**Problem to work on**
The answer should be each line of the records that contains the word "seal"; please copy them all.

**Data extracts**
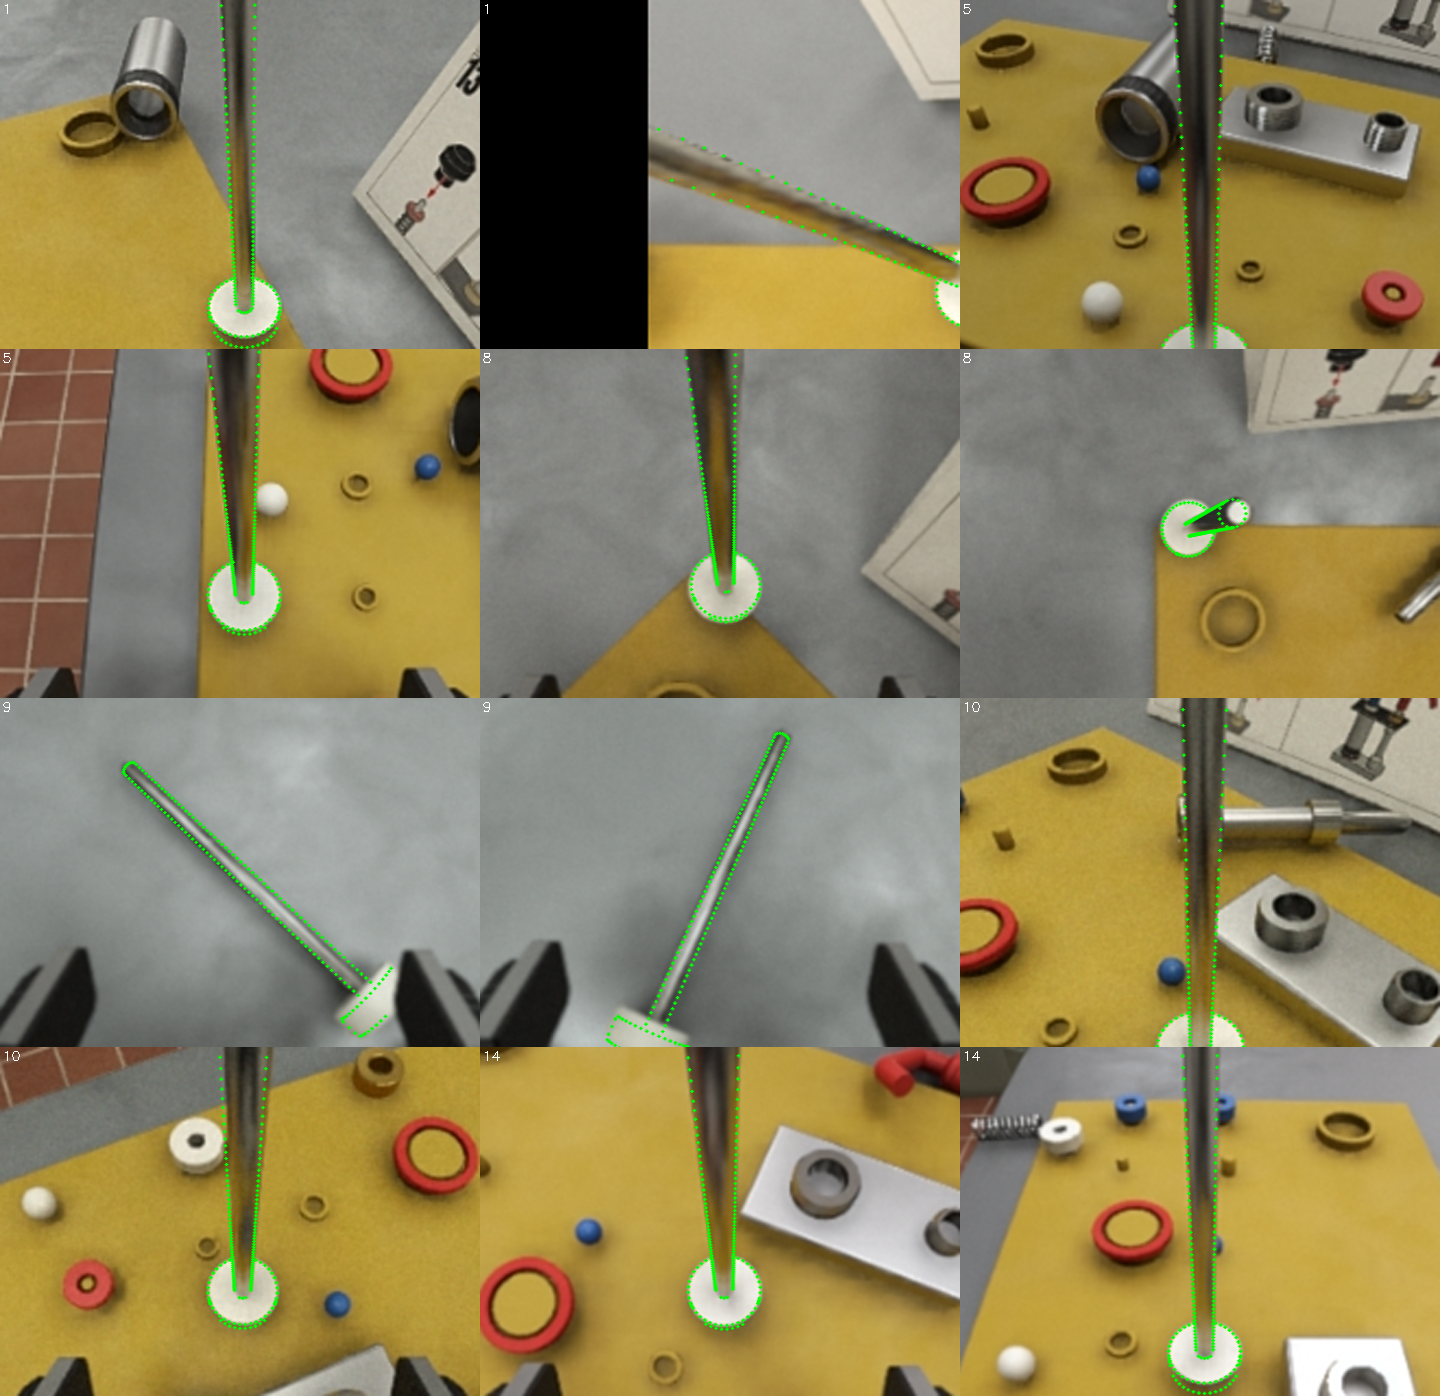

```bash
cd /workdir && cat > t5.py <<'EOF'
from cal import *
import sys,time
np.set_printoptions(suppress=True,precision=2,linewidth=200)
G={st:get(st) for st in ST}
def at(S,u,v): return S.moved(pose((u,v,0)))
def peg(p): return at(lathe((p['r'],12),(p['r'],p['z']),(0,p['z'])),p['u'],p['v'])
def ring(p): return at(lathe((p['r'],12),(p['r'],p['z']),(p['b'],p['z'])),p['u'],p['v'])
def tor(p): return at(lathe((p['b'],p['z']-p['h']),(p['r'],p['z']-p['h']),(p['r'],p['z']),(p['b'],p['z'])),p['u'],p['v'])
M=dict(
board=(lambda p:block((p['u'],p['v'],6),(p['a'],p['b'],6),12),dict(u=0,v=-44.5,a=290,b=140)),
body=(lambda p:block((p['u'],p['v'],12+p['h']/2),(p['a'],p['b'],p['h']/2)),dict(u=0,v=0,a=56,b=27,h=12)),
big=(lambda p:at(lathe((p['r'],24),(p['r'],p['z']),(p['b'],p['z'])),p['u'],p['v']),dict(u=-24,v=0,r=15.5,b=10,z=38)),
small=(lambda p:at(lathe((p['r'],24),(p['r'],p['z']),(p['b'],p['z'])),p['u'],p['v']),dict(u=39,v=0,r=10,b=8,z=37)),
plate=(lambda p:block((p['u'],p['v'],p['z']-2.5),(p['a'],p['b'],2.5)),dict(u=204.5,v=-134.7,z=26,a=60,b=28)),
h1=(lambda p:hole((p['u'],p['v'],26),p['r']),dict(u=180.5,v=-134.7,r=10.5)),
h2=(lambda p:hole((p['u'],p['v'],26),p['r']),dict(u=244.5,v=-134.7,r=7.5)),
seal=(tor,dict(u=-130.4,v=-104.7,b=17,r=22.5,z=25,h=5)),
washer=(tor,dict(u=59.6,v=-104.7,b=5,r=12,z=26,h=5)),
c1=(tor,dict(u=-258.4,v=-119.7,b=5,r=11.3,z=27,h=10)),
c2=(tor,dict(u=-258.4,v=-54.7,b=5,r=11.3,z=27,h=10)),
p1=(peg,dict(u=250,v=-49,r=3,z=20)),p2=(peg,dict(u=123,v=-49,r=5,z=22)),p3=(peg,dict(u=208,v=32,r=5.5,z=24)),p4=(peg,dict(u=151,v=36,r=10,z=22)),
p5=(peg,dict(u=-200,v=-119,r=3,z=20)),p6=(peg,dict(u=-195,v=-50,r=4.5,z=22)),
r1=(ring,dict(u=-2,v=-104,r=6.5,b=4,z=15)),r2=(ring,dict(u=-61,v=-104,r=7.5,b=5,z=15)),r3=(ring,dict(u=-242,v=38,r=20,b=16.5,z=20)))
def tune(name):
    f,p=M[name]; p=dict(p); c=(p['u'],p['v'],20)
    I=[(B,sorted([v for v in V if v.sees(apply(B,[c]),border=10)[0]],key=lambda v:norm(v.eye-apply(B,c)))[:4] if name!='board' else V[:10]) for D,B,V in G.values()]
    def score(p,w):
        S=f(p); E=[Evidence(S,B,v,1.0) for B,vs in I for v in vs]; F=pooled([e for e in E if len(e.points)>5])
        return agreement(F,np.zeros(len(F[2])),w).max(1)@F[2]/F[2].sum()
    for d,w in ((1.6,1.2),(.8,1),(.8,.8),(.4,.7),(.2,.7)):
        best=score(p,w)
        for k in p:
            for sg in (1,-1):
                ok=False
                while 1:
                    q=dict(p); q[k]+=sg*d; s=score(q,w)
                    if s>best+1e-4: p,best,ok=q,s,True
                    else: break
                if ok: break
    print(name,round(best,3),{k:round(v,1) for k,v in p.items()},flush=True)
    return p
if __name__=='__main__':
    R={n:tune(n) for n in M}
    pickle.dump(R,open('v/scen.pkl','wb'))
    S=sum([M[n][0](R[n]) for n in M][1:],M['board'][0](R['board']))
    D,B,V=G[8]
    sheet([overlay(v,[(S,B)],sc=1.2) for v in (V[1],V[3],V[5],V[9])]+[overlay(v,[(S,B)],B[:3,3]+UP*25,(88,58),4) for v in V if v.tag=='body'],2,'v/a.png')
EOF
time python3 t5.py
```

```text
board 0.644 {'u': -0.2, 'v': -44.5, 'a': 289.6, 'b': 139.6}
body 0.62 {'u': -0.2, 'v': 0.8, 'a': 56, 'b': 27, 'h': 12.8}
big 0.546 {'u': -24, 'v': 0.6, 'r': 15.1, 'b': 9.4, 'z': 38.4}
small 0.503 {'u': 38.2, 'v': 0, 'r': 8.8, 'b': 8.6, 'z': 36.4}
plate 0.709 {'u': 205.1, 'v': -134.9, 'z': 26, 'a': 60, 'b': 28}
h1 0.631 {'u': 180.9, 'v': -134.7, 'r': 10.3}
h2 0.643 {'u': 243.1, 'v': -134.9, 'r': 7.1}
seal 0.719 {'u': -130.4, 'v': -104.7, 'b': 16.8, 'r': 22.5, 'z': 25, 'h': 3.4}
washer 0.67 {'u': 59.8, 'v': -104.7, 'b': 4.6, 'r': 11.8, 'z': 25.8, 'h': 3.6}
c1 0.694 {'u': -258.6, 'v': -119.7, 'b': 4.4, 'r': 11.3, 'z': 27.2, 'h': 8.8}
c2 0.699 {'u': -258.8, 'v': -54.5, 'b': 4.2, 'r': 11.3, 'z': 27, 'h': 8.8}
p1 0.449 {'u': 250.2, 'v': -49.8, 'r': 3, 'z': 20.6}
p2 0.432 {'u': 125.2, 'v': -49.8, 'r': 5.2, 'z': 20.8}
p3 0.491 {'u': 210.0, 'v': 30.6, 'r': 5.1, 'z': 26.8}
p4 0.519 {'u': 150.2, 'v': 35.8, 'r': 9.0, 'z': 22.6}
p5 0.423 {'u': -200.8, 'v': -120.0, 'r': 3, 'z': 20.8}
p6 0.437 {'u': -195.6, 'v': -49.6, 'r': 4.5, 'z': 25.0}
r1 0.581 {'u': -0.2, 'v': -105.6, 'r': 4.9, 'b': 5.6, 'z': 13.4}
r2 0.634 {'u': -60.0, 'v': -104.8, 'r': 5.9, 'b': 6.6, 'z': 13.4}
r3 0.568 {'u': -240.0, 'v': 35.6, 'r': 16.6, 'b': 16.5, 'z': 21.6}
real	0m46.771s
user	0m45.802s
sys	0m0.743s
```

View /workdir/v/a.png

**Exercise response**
seal=(tor,dict(u=-130.4,v=-104.7,b=17,r=22.5,z=25,h=5)),
seal 0.719 {'u': -130.4, 'v': -104.7, 'b': 16.8, 'r': 22.5, 'z': 25, 'h': 3.4}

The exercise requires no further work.